Hahaha....suara tawa Anna dan Teo langsung terdengar memenuhi ruang tamu setelah dua gadis SMA itu pergi meninggalkan area ruang tamu,Anna dan Teo sama sama sudah tidak mampu lagi menahan tawa yang sudah sejak tadi mereka tahan tahan.


"Ketawa lo berdua,laler masuk baru tau rasa"ujar Arga kesal kepada dua orang itu.


"Hahaha...maaf Arga tapi sangat lucu melihat ada bocah SMA yang berani melawan dan mengejekmu"ujar Anna sambil masih dengan tawanya.


"Yang dibilang pacar gue emang bener,kalau sekali dua kali mah mungkin bisa dianggap keberanian sesaat.Tapi yang ini,kayaknya itu bocah emang gak ada takut takutnya sama lo"ujar Teo mendukung perkataan Anna sang kekasih.


"Mau gimana lagi,bocah tadi itu udah jadi sahabatnya adik gue bertahun tahun.Bahkan orang tua kita sama orang tua dia juga saling kenal trus sering juga kumpul bareng,makanya itu bocah rada ngelunjak trus gak ada takut takutnya sama gue"jelas Arga.


"Ooh pantes,pas baru dateng dia gak ada segan segannya bikin heboh"ujar Anna.


"Yang Rena takutin dirumah itu cuma Lyn doang,trus kalau ke mama sama papa gue lebih bisa dibilang segan sih dia"ujar Arga.


"Em ngomong ngomong soal saudari kedua lo,gue pengen nanya sesuatu deh"ujar Anna.


"Mau nanya apa tentang Lyn?"tanya Arga ke Anna.


"Saudari kedua lo itu emang dingin banget ya orangnya?"ujar Anna menjawab pertanyaan Arga itu dengan pertanyaan.


"Nah iya,gue juga pengen tau soal itu.Soalnya gue liat adik lo yang itu keliatan beda banget sifatnya dibanding lo,Gia,sama Liona"ujar Teo.

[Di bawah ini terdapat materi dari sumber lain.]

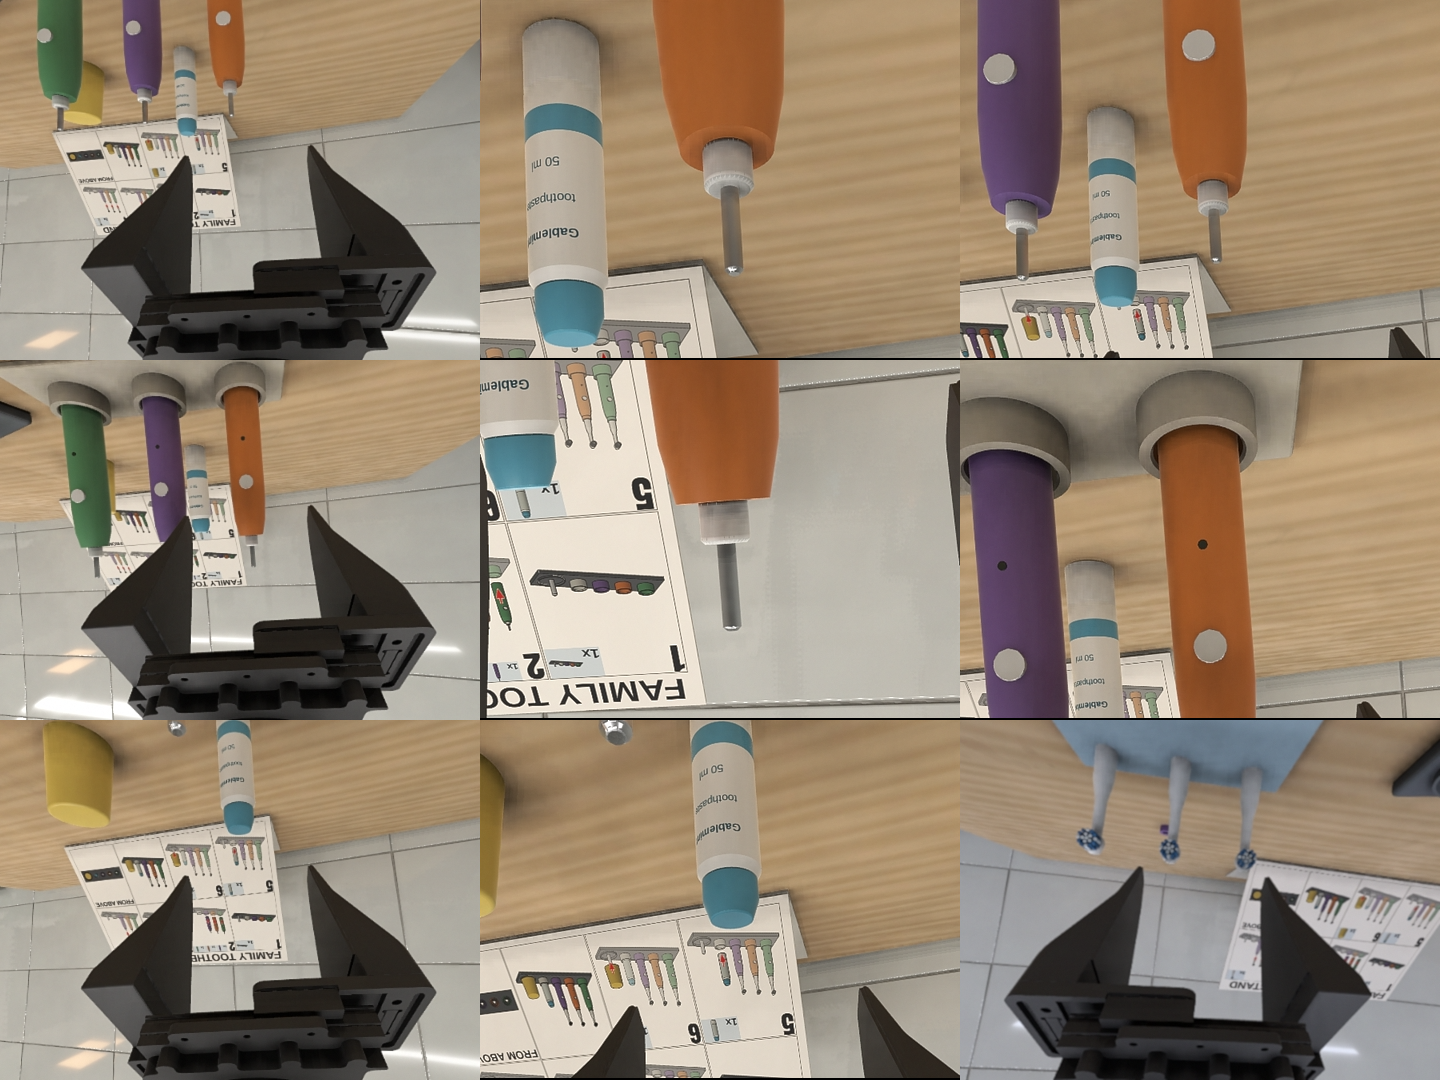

"Lyn emang kayak gitu dari dulu bahkan sejak dia masih kecil, sikapnya itu dingin udah gitu minim ngomong trus mukanya datar kayak gak punya ekspresi.Paling gak suka diusik trus paling jarang marah tapi sekalinya marah bikin takut satu rumah bahkan mama sama papa aja segan kalau adik gue yang satu itu udah emosi"jawab Arga menjabarkan sifat saudari keduanya itu.


"Gitu ya"komen Anna setelah mendengar penjelasan Arga.


"Bukan cuma itu,gue sebagai kakak tertua sendiri mengakui kalau isi pikiran adik gue itu yang paling susah buat gue pahamin dan baca"tambah Arga.


"Itu artinya lo punya dua adik yang isi hati sama jalan pikirannya susah ditebak dong"ujar Teo.


"Kok dua,satu dong seharusnya?"tanya Arga.